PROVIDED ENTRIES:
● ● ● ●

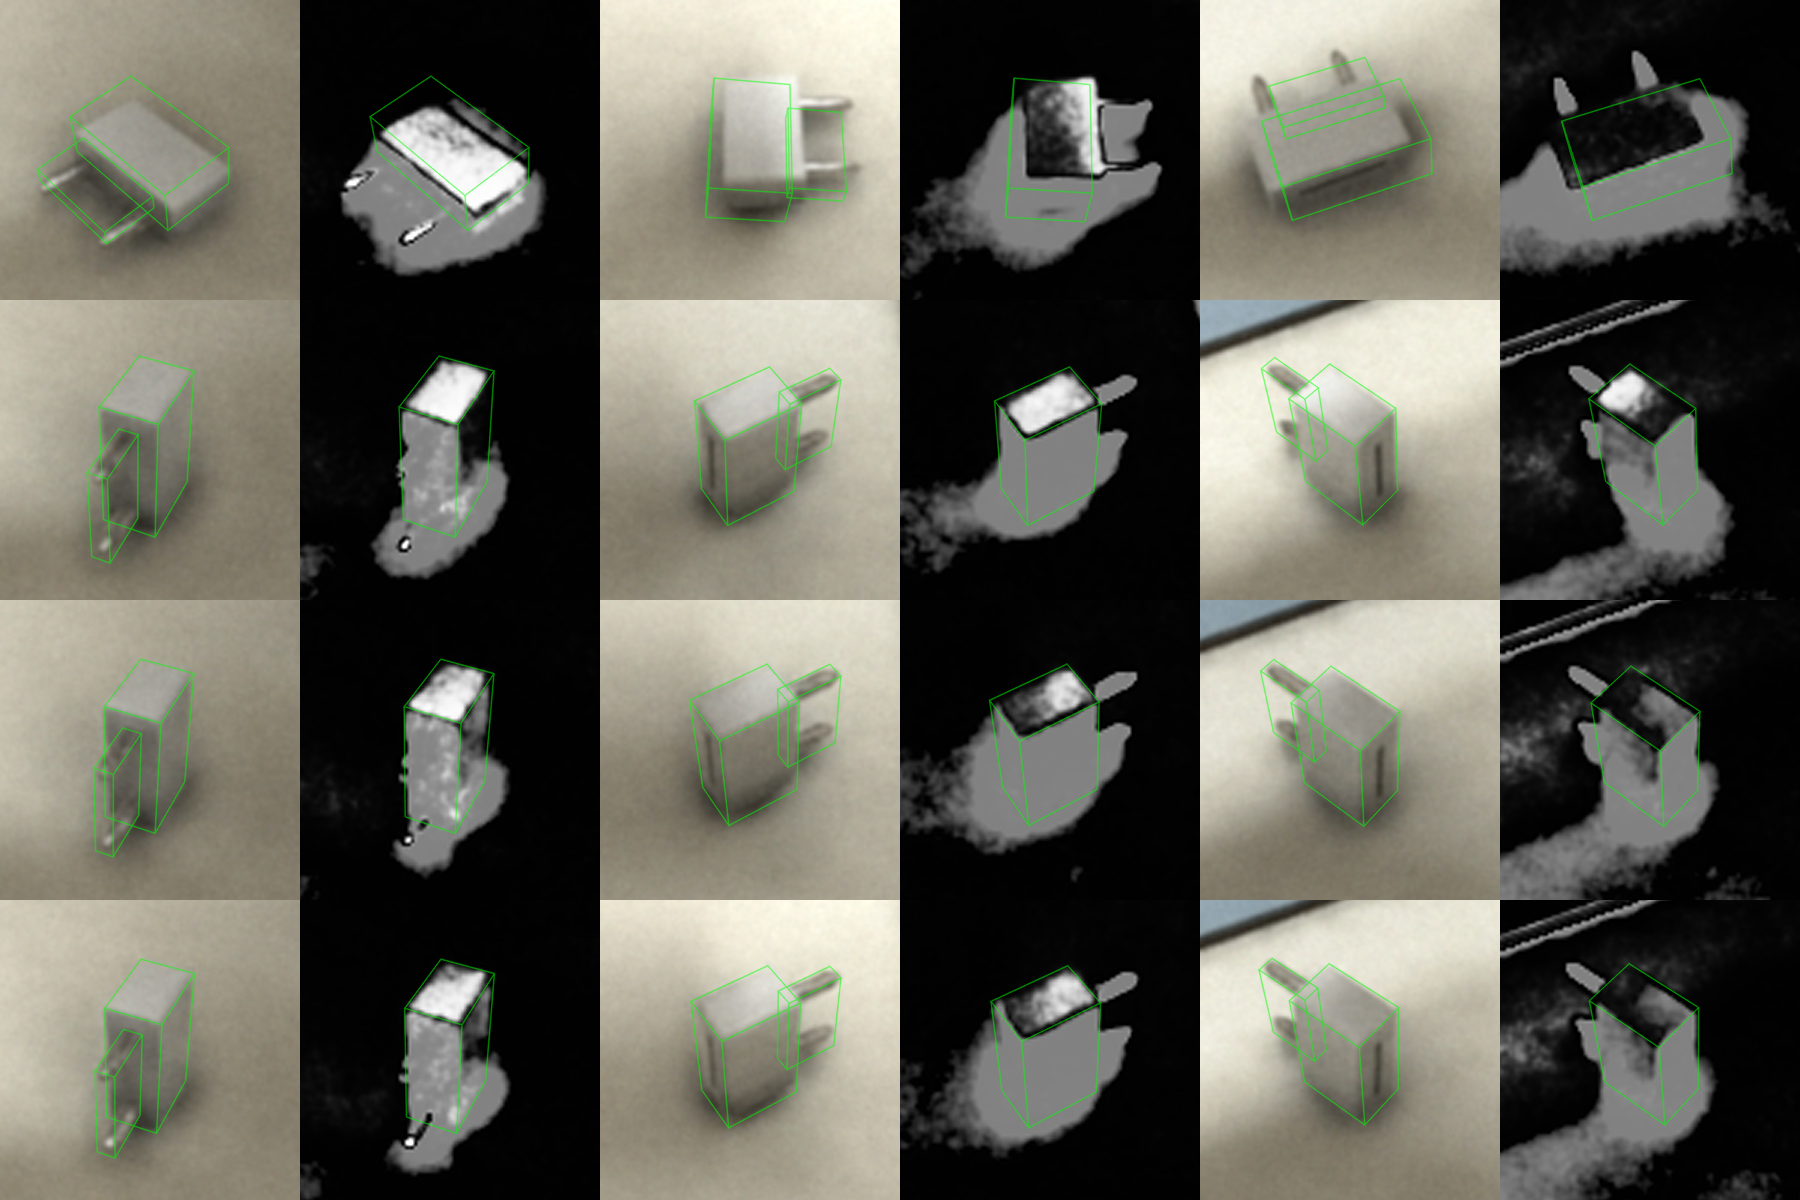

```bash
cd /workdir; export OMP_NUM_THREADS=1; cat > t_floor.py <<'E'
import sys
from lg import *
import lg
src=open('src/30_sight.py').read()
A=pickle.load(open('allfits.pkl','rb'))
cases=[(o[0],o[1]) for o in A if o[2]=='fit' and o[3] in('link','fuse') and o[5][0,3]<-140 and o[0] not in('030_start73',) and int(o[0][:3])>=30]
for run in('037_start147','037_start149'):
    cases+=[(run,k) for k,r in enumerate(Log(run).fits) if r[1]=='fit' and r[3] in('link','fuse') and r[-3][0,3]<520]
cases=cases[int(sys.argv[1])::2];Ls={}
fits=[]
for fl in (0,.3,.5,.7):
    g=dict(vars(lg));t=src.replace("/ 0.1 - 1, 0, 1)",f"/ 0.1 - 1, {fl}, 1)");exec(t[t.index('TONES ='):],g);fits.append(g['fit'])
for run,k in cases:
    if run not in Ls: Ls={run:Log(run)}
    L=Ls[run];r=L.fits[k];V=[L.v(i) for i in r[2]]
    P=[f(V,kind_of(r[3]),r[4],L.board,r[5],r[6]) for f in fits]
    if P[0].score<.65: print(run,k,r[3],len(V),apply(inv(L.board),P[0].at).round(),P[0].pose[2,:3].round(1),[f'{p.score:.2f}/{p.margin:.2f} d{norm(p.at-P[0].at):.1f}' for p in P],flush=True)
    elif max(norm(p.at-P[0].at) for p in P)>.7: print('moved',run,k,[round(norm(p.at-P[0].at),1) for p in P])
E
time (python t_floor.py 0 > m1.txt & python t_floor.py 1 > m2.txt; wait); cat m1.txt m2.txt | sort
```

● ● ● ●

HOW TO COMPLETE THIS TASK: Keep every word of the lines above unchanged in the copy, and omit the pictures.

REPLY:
```bash
cd /workdir; export OMP_NUM_THREADS=1; cat > t_floor.py <<'E'
import sys
from lg import *
import lg
src=open('src/30_sight.py').read()
A=pickle.load(open('allfits.pkl','rb'))
cases=[(o[0],o[1]) for o in A if o[2]=='fit' and o[3] in('link','fuse') and o[5][0,3]<-140 and o[0] not in('030_start73',) and int(o[0][:3])>=30]
for run in('037_start147','037_start149'):
    cases+=[(run,k) for k,r in enumerate(Log(run).fits) if r[1]=='fit' and r[3] in('link','fuse') and r[-3][0,3]<520]
cases=cases[int(sys.argv[1])::2];Ls={}
fits=[]
for fl in (0,.3,.5,.7):
    g=dict(vars(lg));t=src.replace("/ 0.1 - 1, 0, 1)",f"/ 0.1 - 1, {fl}, 1)");exec(t[t.index('TONES ='):],g);fits.append(g['fit'])
for run,k in cases:
    if run not in Ls: Ls={run:Log(run)}
    L=Ls[run];r=L.fits[k];V=[L.v(i) for i in r[2]]
    P=[f(V,kind_of(r[3]),r[4],L.board,r[5],r[6]) for f in fits]
    if P[0].score<.65: print(run,k,r[3],len(V),apply(inv(L.board),P[0].at).round(),P[0].pose[2,:3].round(1),[f'{p.score:.2f}/{p.margin:.2f} d{norm(p.at-P[0].at):.1f}' for p in P],flush=True)
    elif max(norm(p.at-P[0].at) for p in P)>.7: print('moved',run,k,[round(norm(p.at-P[0].at),1) for p in P])
E
time (python t_floor.py 0 > m1.txt & python t_floor.py 1 > m2.txt; wait); cat m1.txt m2.txt | sort
```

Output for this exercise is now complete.